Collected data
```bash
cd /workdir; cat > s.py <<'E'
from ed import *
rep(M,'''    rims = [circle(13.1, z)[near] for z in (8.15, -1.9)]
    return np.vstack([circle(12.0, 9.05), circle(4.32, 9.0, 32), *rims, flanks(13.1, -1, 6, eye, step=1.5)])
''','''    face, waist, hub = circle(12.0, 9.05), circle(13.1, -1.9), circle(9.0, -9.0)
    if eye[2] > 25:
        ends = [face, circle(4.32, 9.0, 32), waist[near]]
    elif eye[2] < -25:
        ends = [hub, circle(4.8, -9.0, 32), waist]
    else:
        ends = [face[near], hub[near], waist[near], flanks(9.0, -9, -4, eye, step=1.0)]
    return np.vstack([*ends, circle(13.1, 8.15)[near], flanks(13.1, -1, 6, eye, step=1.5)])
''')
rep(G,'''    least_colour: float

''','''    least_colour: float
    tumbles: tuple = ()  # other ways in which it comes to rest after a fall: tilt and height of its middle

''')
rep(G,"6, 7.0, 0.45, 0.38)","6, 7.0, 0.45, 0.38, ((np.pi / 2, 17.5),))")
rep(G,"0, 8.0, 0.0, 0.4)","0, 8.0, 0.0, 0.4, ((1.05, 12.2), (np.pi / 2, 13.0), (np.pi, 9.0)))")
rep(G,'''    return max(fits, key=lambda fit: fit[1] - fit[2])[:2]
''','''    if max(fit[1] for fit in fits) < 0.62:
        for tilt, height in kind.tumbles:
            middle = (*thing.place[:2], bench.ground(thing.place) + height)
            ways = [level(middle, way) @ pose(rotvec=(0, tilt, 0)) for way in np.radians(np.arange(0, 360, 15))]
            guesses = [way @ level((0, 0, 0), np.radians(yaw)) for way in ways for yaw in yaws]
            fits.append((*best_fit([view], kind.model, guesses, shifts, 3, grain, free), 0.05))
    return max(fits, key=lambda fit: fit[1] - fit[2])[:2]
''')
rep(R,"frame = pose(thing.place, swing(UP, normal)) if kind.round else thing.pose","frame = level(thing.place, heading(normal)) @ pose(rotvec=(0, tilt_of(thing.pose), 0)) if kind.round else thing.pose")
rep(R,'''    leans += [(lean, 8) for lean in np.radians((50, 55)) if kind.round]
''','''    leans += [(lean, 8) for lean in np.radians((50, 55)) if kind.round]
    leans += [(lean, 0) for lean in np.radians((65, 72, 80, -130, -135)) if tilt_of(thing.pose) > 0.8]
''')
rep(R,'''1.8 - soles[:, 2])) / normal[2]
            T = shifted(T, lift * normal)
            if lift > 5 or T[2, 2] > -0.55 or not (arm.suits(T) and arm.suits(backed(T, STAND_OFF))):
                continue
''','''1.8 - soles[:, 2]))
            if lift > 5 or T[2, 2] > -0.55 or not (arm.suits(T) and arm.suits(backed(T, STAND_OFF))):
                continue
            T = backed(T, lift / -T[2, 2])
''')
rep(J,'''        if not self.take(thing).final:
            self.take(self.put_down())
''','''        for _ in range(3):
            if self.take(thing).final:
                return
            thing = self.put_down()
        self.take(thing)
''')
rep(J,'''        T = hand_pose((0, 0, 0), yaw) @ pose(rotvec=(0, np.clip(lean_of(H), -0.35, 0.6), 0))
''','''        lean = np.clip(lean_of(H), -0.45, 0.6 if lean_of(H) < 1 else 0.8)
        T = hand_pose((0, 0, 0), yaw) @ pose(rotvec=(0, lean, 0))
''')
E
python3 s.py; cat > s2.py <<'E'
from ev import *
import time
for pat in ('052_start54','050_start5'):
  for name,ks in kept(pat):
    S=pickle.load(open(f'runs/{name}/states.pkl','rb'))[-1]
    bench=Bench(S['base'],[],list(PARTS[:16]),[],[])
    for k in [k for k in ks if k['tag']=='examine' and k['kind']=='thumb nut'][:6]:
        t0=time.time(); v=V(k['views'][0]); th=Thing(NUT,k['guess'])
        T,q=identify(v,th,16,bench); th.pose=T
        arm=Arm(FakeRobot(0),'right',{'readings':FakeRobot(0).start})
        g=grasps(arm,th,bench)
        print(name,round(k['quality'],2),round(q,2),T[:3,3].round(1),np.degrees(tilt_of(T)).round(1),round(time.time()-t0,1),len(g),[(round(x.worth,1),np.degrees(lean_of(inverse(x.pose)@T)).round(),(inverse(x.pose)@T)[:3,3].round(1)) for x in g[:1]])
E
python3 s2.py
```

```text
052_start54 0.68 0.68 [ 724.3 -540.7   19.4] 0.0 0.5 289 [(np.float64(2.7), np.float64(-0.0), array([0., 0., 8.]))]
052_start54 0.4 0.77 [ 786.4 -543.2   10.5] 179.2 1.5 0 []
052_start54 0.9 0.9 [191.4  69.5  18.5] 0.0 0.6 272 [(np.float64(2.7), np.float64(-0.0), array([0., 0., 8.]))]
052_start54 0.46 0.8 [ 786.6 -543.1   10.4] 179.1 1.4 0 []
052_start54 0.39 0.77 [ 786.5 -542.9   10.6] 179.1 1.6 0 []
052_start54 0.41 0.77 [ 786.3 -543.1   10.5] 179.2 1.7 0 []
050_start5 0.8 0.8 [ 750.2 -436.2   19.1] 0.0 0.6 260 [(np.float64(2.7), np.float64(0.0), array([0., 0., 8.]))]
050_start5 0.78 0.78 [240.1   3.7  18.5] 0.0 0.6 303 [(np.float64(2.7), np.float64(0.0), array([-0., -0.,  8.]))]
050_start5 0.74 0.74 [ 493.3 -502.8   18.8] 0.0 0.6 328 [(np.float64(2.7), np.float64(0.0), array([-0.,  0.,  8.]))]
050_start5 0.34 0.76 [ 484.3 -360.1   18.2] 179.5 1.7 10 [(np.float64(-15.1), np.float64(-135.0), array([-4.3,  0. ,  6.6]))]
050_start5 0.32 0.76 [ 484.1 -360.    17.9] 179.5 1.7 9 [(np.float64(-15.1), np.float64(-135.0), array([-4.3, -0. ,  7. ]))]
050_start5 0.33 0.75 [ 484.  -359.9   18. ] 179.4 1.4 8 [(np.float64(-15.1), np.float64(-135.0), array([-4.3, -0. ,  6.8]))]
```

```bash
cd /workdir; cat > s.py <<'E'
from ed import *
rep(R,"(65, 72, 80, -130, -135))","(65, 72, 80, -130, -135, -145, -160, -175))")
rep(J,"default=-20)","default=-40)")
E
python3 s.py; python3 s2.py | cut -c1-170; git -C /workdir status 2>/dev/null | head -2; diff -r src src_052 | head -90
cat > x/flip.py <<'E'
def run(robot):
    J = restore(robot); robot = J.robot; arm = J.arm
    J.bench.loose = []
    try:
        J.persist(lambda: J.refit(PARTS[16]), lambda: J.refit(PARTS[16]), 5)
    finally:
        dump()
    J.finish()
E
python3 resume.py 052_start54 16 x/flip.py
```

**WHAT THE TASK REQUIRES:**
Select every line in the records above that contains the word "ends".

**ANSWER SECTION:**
        ends = [face, circle(4.32, 9.0, 32), waist[near]]
        ends = [hub, circle(4.8, -9.0, 32), waist]
        ends = [face[near], hub[near], waist[near], flanks(9.0, -9, -4, eye, step=1.0)]
    return np.vstack([*ends, circle(13.1, 8.15)[near], flanks(13.1, -1, 6, eye, step=1.5)])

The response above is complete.